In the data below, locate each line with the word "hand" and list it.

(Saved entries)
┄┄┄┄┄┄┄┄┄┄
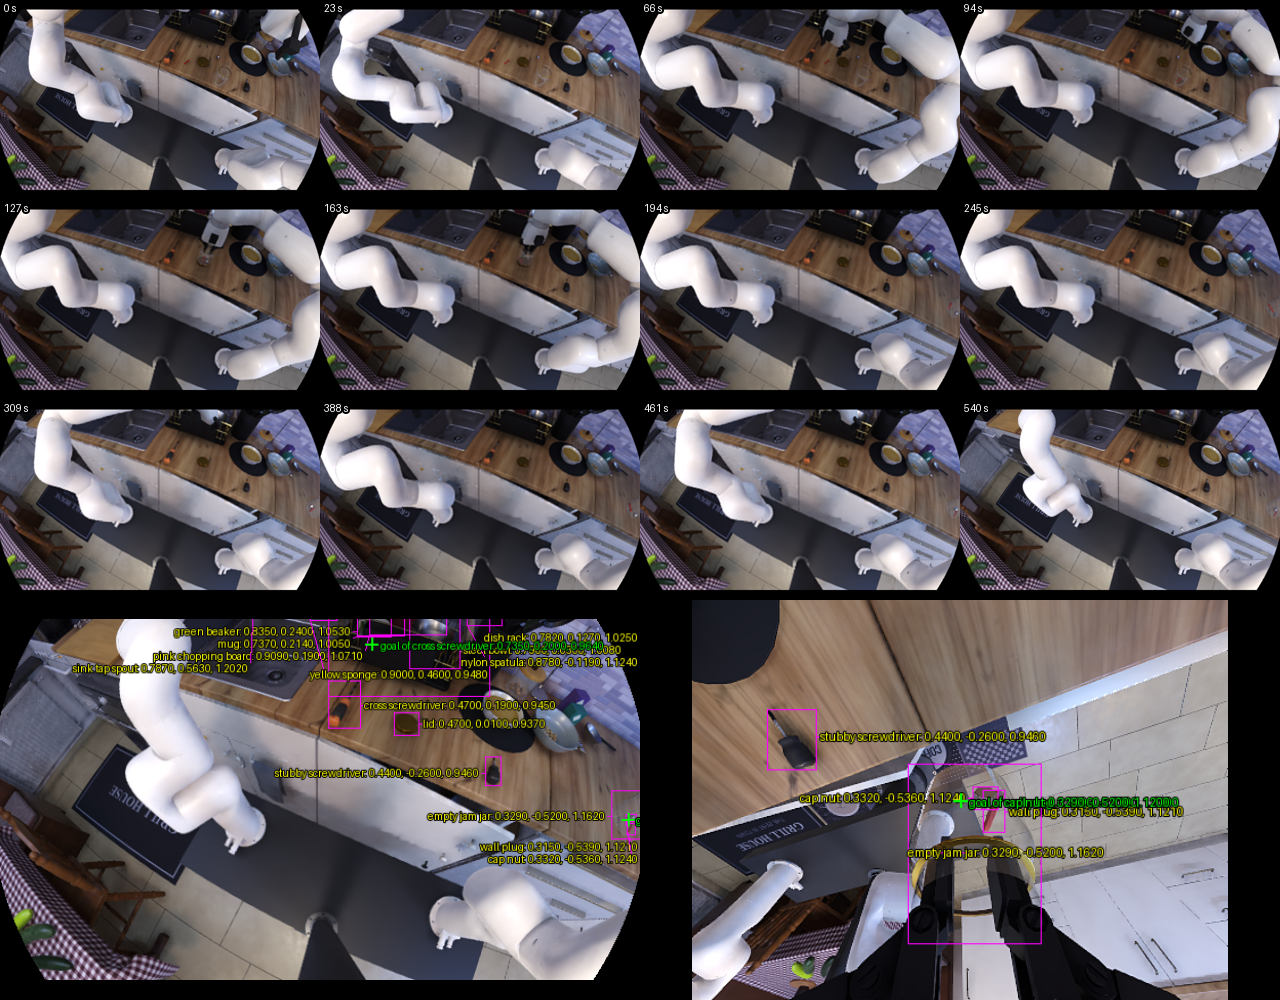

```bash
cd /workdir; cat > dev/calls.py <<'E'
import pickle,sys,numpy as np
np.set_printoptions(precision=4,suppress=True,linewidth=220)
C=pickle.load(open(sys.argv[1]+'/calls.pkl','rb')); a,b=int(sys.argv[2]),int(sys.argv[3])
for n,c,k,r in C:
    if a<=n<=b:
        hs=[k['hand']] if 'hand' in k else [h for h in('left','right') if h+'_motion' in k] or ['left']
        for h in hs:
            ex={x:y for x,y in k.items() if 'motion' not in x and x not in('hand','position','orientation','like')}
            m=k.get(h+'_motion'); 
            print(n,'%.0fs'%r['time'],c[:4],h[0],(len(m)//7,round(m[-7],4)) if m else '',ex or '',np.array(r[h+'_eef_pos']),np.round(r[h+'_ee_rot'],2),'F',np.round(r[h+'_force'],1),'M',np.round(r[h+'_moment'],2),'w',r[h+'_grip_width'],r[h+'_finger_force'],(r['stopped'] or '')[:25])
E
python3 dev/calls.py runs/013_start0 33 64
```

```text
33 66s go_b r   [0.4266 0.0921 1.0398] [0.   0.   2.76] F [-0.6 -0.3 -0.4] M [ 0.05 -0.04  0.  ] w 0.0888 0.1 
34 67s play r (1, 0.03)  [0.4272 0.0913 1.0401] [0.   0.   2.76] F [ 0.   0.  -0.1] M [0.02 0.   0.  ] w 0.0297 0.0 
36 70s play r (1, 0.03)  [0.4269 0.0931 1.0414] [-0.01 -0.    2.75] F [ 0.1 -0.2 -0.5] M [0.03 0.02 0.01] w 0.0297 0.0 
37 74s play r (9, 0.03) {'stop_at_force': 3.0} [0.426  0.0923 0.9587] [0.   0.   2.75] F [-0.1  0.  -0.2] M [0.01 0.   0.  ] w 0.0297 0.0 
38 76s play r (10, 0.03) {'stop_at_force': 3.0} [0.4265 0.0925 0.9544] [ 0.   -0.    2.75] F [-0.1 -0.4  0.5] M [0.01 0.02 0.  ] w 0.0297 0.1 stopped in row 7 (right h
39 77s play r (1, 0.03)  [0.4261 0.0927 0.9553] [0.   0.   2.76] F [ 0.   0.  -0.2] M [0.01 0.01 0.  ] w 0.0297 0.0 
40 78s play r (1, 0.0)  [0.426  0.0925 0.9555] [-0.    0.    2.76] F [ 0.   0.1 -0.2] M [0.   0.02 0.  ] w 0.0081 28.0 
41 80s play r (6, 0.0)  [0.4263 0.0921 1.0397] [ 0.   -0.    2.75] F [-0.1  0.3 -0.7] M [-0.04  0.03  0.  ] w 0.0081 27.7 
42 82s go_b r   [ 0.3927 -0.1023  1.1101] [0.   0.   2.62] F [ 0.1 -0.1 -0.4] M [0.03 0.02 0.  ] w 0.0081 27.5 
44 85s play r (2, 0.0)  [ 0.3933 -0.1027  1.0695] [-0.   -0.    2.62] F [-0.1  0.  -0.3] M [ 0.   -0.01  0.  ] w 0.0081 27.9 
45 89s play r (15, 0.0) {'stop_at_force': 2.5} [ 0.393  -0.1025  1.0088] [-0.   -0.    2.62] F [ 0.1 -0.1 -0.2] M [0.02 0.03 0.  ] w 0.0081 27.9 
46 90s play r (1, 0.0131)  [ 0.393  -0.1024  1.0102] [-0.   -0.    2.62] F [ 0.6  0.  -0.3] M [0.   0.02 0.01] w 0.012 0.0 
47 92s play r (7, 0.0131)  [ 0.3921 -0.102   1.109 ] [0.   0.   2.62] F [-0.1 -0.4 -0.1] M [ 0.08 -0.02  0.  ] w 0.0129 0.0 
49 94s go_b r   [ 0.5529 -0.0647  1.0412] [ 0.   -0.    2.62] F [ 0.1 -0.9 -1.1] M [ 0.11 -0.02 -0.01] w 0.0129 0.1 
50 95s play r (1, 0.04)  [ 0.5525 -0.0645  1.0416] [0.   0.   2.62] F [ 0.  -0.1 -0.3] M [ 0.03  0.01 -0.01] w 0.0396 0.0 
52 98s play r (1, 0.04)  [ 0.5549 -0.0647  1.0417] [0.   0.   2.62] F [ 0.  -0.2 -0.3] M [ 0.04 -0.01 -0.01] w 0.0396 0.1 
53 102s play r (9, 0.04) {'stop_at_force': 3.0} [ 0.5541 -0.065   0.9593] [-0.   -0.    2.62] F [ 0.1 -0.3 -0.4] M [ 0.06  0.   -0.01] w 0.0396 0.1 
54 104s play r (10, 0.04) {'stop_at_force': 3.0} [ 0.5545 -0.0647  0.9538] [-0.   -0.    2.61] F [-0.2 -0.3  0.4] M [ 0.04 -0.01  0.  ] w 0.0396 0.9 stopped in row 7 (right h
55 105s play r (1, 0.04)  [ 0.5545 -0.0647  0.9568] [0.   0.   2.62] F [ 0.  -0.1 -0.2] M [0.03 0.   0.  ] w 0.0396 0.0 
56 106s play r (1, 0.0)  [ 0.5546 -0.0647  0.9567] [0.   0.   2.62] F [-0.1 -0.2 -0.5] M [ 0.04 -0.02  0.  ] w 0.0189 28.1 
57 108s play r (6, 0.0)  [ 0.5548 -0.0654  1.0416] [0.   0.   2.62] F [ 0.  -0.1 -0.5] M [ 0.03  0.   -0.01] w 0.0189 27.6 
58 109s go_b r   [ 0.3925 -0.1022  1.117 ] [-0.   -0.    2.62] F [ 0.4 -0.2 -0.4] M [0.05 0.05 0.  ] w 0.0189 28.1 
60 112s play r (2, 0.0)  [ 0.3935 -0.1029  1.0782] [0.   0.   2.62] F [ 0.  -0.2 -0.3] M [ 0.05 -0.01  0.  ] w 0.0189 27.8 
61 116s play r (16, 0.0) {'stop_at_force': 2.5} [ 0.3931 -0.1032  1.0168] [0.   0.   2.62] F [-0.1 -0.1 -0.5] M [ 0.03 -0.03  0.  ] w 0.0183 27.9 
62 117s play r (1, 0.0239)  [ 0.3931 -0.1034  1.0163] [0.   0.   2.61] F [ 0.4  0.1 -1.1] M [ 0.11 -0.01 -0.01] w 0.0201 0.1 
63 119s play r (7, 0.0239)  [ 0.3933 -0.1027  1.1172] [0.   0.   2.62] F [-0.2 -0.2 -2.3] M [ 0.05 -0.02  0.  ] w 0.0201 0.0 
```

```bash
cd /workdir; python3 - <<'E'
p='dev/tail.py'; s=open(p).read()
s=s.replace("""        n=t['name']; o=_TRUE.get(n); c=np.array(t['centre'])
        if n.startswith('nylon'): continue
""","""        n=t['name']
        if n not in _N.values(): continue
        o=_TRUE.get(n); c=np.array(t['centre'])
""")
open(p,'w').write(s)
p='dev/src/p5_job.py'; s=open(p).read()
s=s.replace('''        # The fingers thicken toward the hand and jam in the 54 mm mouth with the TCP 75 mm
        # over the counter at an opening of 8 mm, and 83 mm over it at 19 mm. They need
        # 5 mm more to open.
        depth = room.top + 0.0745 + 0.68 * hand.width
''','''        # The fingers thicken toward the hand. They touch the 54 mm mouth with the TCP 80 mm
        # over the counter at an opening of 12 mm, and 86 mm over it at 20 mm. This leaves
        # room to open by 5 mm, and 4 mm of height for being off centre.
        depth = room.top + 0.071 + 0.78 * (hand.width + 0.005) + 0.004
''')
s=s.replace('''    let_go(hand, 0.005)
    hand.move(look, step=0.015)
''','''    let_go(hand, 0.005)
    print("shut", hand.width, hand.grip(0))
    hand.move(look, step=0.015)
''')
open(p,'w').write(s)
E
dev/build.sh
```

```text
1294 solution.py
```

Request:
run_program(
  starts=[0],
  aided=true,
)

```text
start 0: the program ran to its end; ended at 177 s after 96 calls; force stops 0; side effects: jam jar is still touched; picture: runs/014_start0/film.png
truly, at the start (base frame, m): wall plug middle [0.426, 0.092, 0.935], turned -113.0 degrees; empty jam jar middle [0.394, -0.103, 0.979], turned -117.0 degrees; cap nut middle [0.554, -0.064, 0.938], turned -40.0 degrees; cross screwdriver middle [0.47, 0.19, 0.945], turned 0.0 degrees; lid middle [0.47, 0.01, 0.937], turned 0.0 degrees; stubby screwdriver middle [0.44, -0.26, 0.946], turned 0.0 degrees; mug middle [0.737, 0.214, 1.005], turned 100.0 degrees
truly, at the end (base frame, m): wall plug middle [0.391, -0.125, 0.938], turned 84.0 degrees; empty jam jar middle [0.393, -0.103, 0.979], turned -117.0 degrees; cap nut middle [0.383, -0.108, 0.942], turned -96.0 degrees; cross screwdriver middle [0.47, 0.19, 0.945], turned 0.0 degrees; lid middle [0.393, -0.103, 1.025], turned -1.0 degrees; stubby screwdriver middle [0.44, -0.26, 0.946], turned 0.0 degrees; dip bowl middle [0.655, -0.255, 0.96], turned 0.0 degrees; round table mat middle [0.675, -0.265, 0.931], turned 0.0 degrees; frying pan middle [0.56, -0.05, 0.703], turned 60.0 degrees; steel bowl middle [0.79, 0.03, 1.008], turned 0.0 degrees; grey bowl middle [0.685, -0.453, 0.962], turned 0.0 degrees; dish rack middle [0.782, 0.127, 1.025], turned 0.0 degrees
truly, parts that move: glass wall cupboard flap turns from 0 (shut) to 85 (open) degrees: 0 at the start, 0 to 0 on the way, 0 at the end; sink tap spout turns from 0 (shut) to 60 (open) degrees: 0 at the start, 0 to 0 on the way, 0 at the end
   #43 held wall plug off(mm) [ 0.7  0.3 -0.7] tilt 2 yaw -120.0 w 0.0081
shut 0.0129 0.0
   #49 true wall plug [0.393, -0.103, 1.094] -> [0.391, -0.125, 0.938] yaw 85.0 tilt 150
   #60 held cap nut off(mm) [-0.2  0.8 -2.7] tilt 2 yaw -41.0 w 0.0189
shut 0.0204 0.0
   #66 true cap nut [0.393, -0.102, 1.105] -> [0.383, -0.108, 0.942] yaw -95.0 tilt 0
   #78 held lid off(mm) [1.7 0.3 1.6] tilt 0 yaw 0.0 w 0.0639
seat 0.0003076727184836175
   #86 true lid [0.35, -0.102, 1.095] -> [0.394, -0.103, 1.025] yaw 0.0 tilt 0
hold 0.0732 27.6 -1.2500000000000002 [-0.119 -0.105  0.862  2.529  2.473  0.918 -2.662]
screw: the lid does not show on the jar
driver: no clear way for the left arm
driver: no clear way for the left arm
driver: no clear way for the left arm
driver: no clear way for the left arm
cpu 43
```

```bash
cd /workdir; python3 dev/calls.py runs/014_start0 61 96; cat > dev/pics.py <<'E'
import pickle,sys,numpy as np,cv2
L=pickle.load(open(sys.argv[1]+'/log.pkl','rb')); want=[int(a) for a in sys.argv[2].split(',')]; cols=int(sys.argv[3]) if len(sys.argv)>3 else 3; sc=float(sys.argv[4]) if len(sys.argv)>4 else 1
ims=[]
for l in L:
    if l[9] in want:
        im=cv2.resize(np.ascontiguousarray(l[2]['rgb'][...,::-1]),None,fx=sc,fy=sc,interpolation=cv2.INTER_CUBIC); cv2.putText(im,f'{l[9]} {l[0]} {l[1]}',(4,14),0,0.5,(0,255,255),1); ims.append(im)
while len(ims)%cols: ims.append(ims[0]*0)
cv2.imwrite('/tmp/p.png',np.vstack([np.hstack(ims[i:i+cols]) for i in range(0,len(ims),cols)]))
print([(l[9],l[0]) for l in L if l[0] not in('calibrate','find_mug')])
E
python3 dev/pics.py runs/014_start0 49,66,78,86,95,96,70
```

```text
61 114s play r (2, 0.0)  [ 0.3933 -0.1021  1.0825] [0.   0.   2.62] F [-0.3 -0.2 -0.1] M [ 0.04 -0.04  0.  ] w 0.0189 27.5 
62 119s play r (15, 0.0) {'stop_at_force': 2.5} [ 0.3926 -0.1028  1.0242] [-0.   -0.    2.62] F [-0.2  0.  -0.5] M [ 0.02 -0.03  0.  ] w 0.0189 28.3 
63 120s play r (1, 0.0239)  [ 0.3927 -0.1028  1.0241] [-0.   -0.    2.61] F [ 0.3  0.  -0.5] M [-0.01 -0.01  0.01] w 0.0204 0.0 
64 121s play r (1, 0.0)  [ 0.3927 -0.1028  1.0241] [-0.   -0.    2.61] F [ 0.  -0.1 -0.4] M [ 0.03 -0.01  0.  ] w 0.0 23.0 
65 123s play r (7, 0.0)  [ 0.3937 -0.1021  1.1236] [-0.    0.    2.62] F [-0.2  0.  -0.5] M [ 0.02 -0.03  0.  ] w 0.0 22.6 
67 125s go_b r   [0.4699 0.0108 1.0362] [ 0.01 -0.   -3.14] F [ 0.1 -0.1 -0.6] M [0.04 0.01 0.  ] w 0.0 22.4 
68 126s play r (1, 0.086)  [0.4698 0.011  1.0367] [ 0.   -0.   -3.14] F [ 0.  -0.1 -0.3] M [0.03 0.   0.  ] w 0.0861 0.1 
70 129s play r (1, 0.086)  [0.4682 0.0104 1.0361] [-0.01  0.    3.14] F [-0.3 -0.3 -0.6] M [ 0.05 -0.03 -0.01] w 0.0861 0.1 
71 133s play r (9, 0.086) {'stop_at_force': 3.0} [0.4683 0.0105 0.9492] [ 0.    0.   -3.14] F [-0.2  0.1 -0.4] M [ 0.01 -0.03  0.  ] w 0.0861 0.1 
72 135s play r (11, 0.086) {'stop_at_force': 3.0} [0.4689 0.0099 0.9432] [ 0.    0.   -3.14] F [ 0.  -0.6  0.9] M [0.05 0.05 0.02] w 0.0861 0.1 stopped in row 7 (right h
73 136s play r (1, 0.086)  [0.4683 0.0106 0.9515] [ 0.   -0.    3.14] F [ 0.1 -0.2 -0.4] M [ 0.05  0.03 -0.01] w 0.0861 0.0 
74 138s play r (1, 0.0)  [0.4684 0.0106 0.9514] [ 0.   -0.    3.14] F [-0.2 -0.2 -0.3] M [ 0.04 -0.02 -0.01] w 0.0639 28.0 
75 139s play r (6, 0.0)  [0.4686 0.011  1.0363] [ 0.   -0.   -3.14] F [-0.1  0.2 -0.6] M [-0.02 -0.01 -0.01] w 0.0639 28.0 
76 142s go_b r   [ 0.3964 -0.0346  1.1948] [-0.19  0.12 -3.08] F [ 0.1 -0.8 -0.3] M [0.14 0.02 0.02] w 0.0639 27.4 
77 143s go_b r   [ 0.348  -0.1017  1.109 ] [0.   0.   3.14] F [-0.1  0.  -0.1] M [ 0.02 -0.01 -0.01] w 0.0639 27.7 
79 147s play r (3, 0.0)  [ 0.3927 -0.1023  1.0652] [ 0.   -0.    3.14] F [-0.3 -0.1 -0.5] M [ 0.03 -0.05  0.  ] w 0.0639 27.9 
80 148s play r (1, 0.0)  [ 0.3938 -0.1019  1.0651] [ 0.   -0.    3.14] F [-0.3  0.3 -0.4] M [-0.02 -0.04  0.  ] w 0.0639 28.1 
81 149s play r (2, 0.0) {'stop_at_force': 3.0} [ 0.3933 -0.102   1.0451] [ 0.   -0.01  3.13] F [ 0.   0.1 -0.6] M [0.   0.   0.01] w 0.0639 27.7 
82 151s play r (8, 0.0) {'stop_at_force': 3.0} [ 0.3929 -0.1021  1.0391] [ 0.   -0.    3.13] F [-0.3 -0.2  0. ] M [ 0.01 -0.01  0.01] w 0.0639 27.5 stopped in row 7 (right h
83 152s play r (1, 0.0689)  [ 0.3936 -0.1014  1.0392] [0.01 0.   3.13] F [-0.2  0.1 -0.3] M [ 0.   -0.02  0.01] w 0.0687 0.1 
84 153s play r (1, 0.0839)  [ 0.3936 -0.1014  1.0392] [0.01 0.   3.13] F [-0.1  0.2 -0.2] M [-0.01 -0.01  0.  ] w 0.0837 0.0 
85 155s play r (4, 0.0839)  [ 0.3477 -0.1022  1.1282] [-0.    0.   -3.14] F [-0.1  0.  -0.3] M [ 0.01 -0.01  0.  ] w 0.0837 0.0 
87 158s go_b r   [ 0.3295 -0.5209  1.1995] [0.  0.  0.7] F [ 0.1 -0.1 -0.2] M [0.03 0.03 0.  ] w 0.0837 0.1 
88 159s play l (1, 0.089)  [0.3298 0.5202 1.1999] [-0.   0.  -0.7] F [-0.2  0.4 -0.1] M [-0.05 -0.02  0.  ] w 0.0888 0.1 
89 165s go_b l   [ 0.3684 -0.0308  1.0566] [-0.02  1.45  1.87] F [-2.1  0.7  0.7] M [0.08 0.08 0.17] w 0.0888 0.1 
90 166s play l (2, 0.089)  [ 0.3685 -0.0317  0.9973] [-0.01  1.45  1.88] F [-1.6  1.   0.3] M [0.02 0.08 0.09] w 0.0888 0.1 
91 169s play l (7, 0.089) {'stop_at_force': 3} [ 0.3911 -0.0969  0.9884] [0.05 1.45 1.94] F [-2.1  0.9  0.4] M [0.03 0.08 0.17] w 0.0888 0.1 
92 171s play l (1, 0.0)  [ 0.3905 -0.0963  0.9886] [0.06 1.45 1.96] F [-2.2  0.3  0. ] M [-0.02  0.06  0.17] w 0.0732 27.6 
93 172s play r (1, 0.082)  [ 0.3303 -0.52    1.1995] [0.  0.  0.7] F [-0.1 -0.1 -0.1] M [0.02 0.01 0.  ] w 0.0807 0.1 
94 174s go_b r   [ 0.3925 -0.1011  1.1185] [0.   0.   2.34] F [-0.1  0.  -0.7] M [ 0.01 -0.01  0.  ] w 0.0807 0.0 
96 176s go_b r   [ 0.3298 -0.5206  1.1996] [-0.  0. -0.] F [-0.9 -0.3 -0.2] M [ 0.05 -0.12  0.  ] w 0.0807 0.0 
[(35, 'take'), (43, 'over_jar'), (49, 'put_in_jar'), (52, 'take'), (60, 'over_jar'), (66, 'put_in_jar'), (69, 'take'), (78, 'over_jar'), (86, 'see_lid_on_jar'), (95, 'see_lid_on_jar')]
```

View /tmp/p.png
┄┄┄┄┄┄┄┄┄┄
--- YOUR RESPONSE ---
        hs=[k['hand']] if 'hand' in k else [h for h in('left','right') if h+'_motion' in k] or ['left']
            ex={x:y for x,y in k.items() if 'motion' not in x and x not in('hand','position','orientation','like')}
s=s.replace('''        # The fingers thicken toward the hand and jam in the 54 mm mouth with the TCP 75 mm
        depth = room.top + 0.0745 + 0.68 * hand.width
''','''        # The fingers thicken toward the hand. They touch the 54 mm mouth with the TCP 80 mm
        depth = room.top + 0.071 + 0.78 * (hand.width + 0.005) + 0.004
s=s.replace('''    let_go(hand, 0.005)
    hand.move(look, step=0.015)
''','''    let_go(hand, 0.005)
    print("shut", hand.width, hand.grip(0))
    hand.move(look, step=0.015)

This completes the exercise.